How Jack Harlow Directed a ‘First Class’ Music Video | New

Jack Harlow had a first-class year. He’s racked up eight nominations for the 2022 VMAs, making him the most nominated artist this year (tied with peers Doja Cat and Harry Styles), and he’s set to both perform onstage and host the ceremony. He’s come a long way since hitting the VMA Pre-Show with “Whats Poppin” in 2020 — and as such, Harlow has been able to increase budgets for his creative endeavors since then, a sign of his growing notoriety.

Case in point: For his “First Class” cinematic video, released in May, Harlow decided to make some noise and rap in front of a helicopter. And near powerful industrial fans. And on an airport runway in the middle of the night. It was all shot on film, giving the final look a touchable texture, and it features a cameo from none other than fellow VMA nominee/performer Anitta. These are the elements that make a pop star look cool in a visual.
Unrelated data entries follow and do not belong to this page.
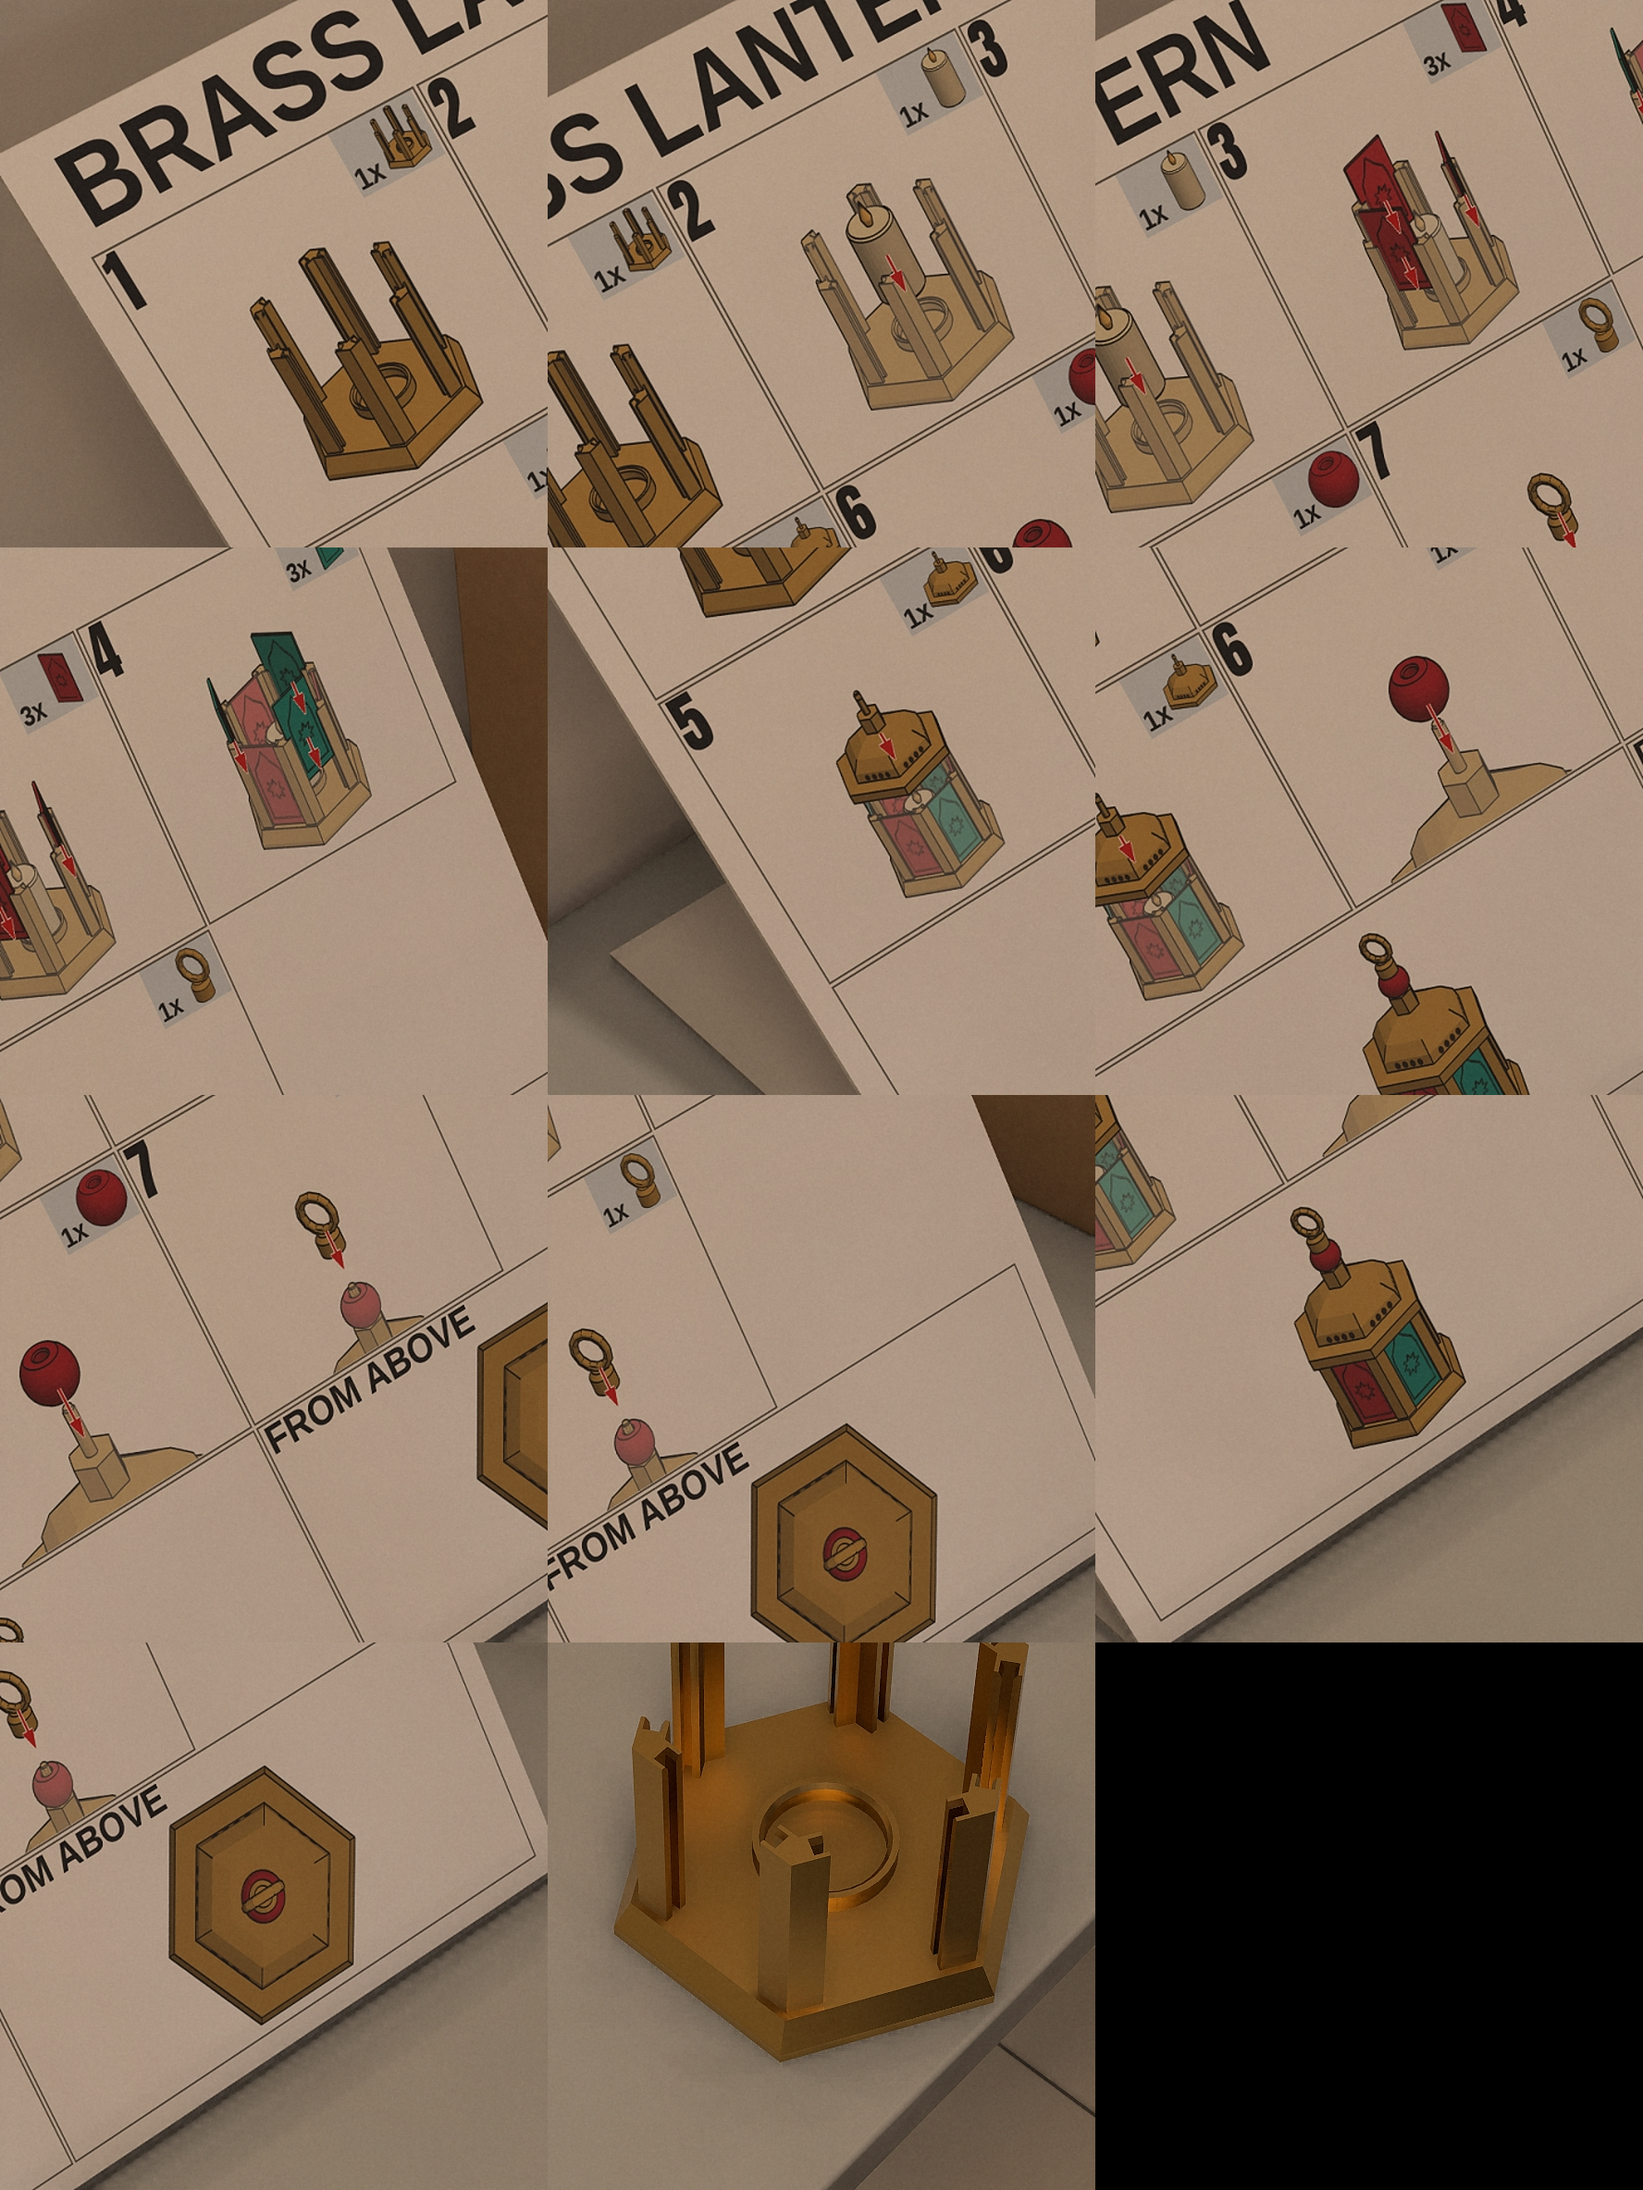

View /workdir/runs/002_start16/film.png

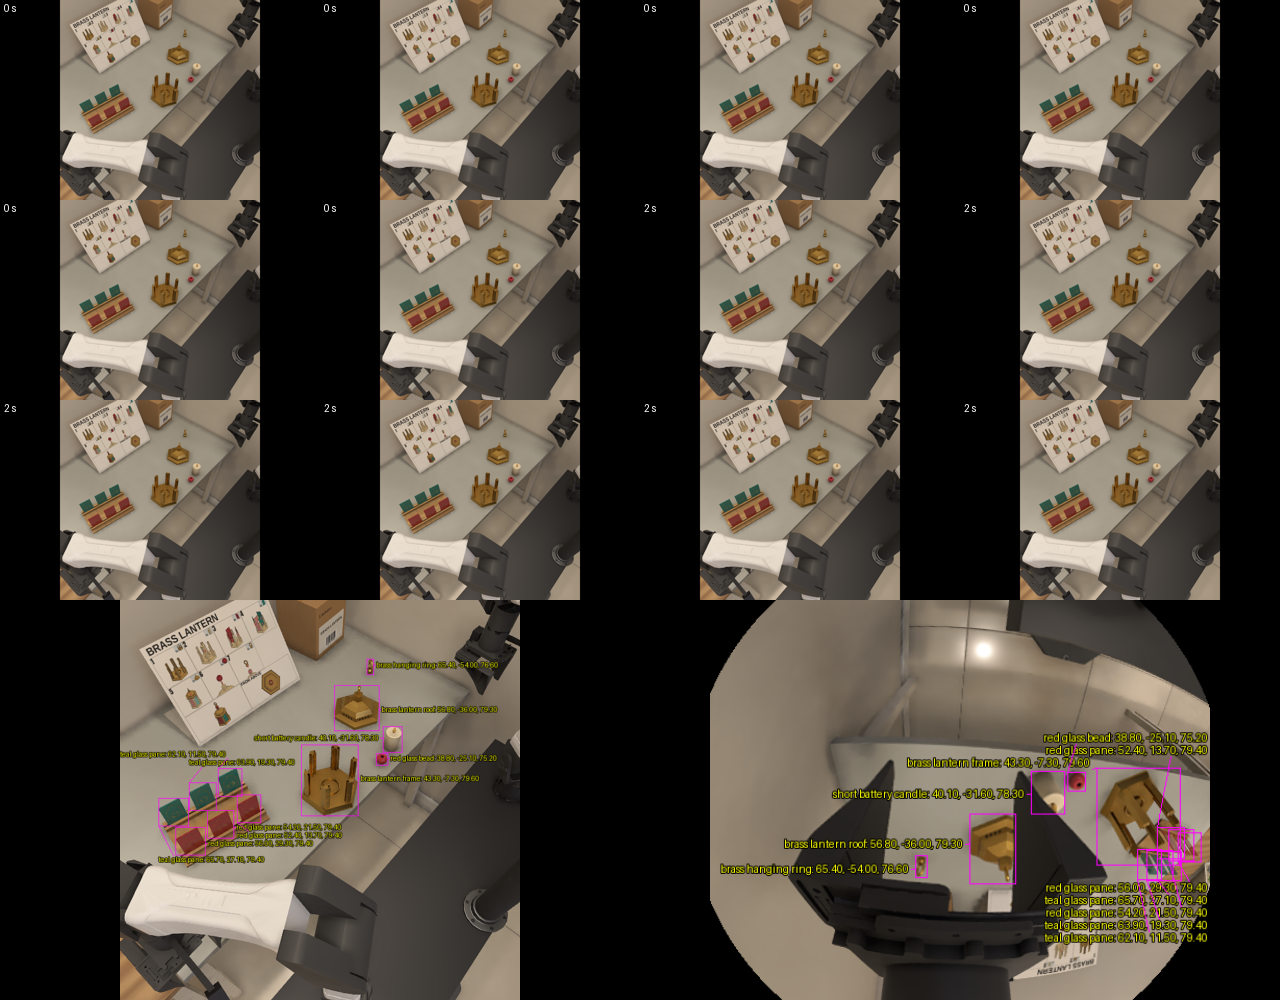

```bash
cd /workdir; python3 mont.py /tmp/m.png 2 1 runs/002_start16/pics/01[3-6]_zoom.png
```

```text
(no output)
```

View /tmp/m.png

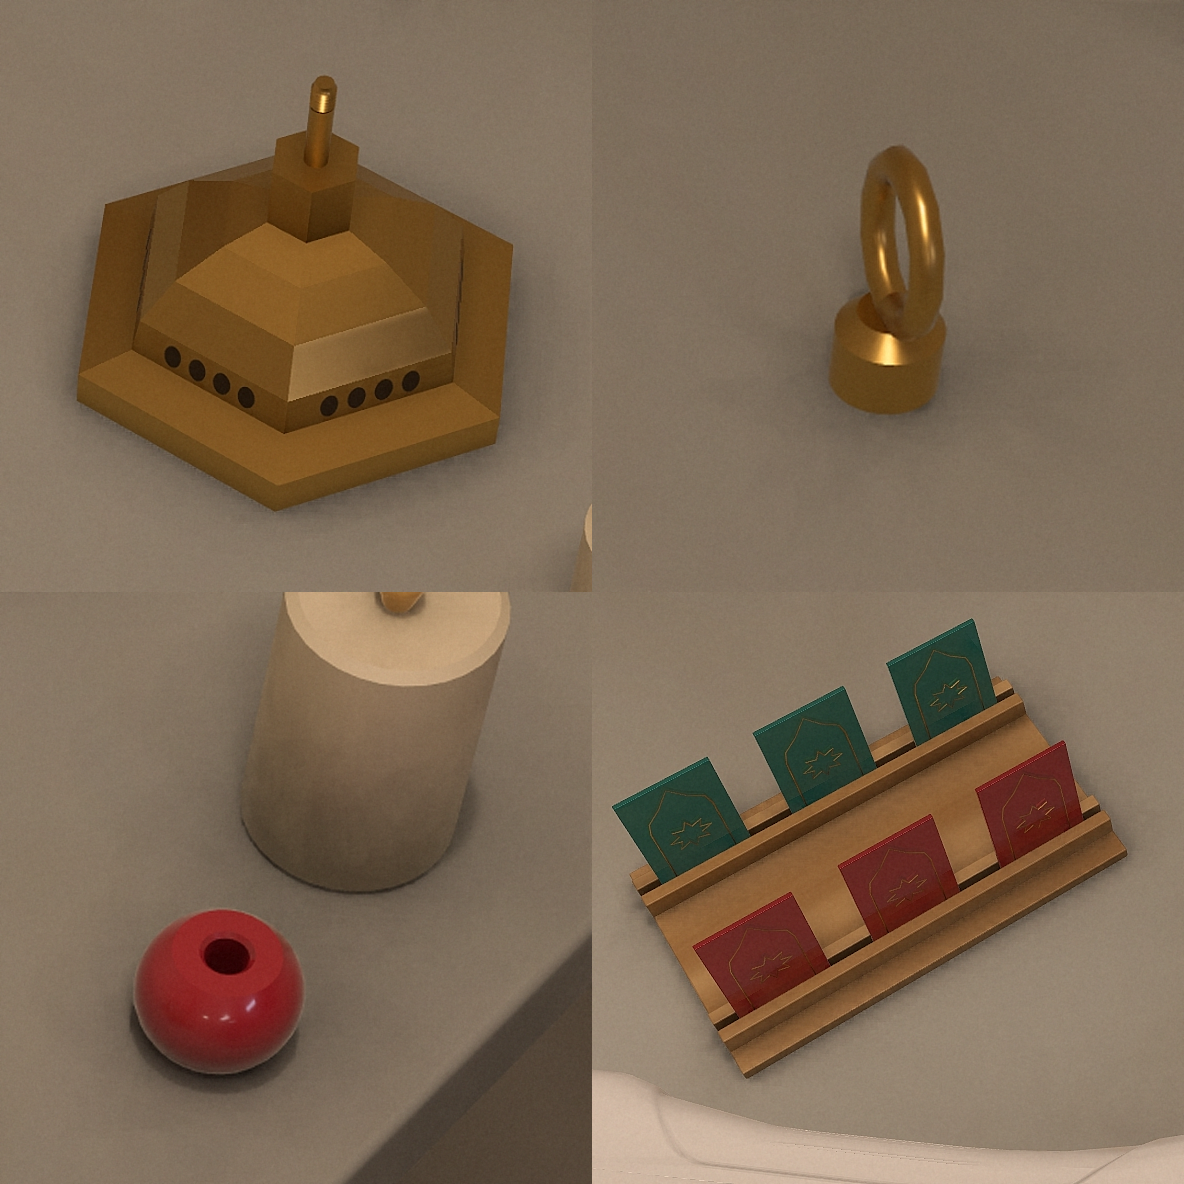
But you just don’t get the confidence of major labels with the resources to pull off such extravagant feats unless you’ve proven yourself.

Harlow did it, thanks in part to the production team behind him, including director Jack Begert (who also directed music videos for SZA, Kendrick Lamar and Vince Staples), and Ace Pro, the town buddy Harlow native and trusted collaborator who acted as creative director on this video. “We had a very limited time to put this together, but it came out,” Ace told MTV News, alluding to last-minute changes that were made to the song ahead of its release. “He did well and went to No. 1.”

Ace has worked with Harlow for years, and the rapper even shouted him out by name on “Tyler Herro,” along with all the members of The Homies, the anchors of Louisville rap group Ace. He has been heavily involved in some of Harlow’s most popular videos, including co-directing “Nail Tech” and serving as creative director for Harlow’s Drake collaboration “Churchill Downs.” Above all, for “First Class,” he knew Harlow had achieved a spot of stardom where he could make big demands, like making his dream of recruiting Anitta a reality.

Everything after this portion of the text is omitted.